“The common thread that runs through all my stories is my interest in humankind in relation to the environment–even at its most extreme, raw, and ruthless,” the photojournalist Diana Bagnoli tells me. Four years ago, she was named a winner of the Feature Shoot Emerging Photography Awards for her documentation of the Boukout, an initiation rite for young men from Senegal’s Jola community, taking place in a holy forest. Since then, she’s continued to tell stories about people and their relationship to the Earth, from villages in the Amazon to the Atlantic coast of France and far beyond.
In recent years, Bagnoli has photographed the use of medical herbs among the Raramuri people in the village of Munerachi, Chihuahua, Mexico. She’s traveled to the Rasuwa district in Nepal to meet the people affected by landslides made worse by deforestation, and she’s joined the Sea Shepherds in their efforts to protect dolphins from being killed as part of massive fishing operations. In traveling the world, the photojournalist has seen devastation and hope in equal measure. Ahead of the September 3rd deadline for this year’s Emerging Photography Awards, we had the chance to catch up and learn more about her work over the last four years.
You won the Emerging Photography Awards in 2017 for your project on the Boukout, a month-long initiation for young men in the village of Mlomb in Casamance, Senegal. What is one of your most powerful memories from your time with this community, even years later?
“I still remember vividly the energy and expressive power of the Jolà people in Casamance. Being able to share the celebrations for the initiation rite with them was a priceless experience. I remember, in particular, the kindness with which I was welcomed during that month, as if I were one of the family. I absolutely owe this to my fixer and friend Demba Mane. Since then, we have kept in touch and regularly update each other on our lives.

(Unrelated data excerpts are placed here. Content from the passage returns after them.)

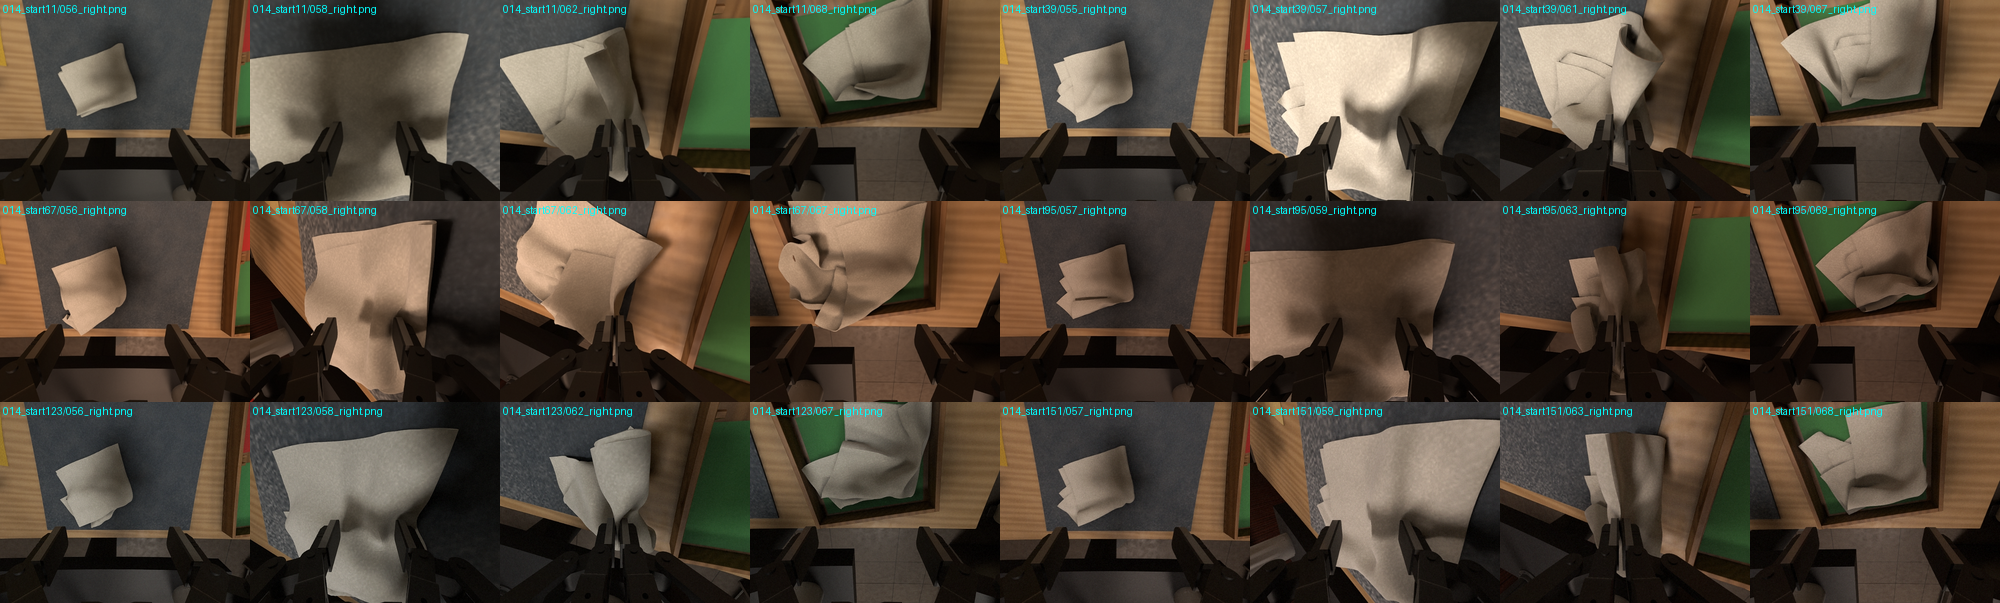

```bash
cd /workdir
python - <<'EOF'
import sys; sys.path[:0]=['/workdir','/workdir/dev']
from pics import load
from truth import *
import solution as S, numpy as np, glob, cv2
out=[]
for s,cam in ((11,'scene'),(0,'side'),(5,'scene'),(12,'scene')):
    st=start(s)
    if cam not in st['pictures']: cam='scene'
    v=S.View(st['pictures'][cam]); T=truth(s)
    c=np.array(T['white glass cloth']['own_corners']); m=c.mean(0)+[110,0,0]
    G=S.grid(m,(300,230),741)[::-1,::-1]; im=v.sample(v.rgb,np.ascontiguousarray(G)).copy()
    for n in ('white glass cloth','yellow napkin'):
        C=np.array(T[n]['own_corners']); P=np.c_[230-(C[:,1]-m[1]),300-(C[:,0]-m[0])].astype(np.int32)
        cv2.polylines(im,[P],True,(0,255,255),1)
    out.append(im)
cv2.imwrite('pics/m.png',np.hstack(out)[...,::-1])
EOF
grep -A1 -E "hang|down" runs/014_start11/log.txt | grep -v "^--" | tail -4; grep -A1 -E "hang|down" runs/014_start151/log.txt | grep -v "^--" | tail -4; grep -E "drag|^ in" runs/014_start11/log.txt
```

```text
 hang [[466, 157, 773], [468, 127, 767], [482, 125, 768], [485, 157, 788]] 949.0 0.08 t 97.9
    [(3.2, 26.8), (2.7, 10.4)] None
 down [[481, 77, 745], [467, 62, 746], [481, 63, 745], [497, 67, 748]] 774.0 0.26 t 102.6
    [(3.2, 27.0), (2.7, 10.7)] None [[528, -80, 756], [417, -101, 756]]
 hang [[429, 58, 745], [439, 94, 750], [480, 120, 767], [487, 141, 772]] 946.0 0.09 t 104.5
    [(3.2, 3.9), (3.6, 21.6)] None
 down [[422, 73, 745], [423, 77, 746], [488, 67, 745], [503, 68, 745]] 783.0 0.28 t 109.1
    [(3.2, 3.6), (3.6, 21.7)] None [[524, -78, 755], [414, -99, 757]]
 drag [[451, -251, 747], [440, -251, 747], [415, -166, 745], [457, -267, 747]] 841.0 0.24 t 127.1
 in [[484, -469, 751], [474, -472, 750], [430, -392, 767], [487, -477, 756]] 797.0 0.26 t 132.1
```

“I was hosted in his family home in the countryside in Mlomb. The house was full because of the Boukout; several adults and children had come to share the big event. So they put me to sleep in his older sister’s bed, who kindly shared her mattress on the floor with me. The mosquito net protected us from insects, and the chickens walked around the room. Once, I woke up with two fresh eggs hatched at my feet.
“That journey was complicated because I suffered from a high fever and migraine. I still fondly remember how I was looked after. The girl who changed the wet patches on my forehead said to me in French, ‘à partir de maintenant tu es ma soeur,’ from now on you are my sister. So I can say, without any doubt, that the most powerful memory is the affection I received from Demba’s family and his wife, as well as the whole village.”
What are some of your proudest moments from the years since you won the award?
“The Emerging Photography Awards enhanced my work and helped me get more prestigious jobs. Since then, I have also won other awards and honorable mentions, and my pictures have been seen around the world. I’ve just won the 2nd Place at the International Photo Award, for the ‘Our Times’ competition, with a shot of an elder man in a retirement home who hugs his daughter through an inflatable structure.
“One of the latest and most significant awards has been receiving the National Geographic Society’s Emergency Fund for Journalists to cover a COVID story. It will also be part of Inside the Curve, a traveling exhibition produced by National Geographic. The story I have documented is about the Henry Reeve Brigade, a group of 36 Cuban doctors, epidemiologists, and nurses who came to Northern Italy at the beginning of the pandemic to help us heal COVID patients.”
You’ve documented several stories related to the COVID crisis. What has it been like for you emotionally to cover the pandemic?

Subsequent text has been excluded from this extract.